Vers 21h Marcel est à la gare où il voit débarquer Bernard. Il revient d'Orléans et très excité, il l'interprelle : "Tiens! T'es là, la tapineuse?". Marcel est choqué : "Moi je veux bien que tu m'appelles la Tapineuse, mais toi, comment il faut que je t'appelle : la Grande Pute?". Bernard rigole et lui demande s'il a vu quelque chose d'intéressant dans le coin.
Marcel : Oui, j'ai repéré un mec dans une bagnole.

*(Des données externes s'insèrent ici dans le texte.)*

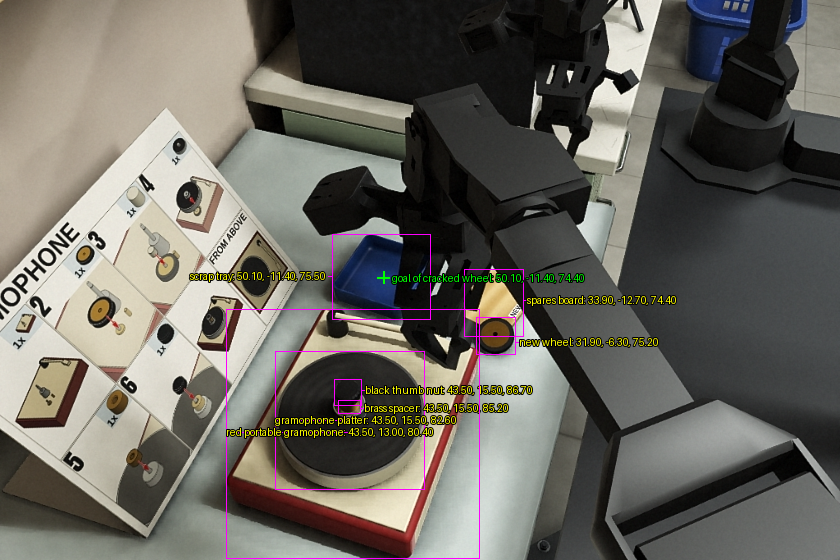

Bernard : Attends! Tu vas voir!
Marcel attend mais ne voit rien venir. Bernard fait tout un cinéma : il monte dans sa bagnole, va se garer à côté de celle du mec, descend, va aux tasses...le mec ne bronche pas. Il en est pour ses frais, remonte dans sa chiotte et se barre, pas content. A peine est-il parti que le mec fait signe à Marcel de venir le rejoindre. Il le fait monter dans sa voiture. Ils vont rue des Sapins et passent la nuit ensemble. Il s'appelle Dominique et il a des couilles superbes. Le matin, Marcel le réveille en mettant sa main froide sur ses couilles chaudes. "J'ai bien dormi" dit Dominique. "Tant mieux pour toi" répond Marcel.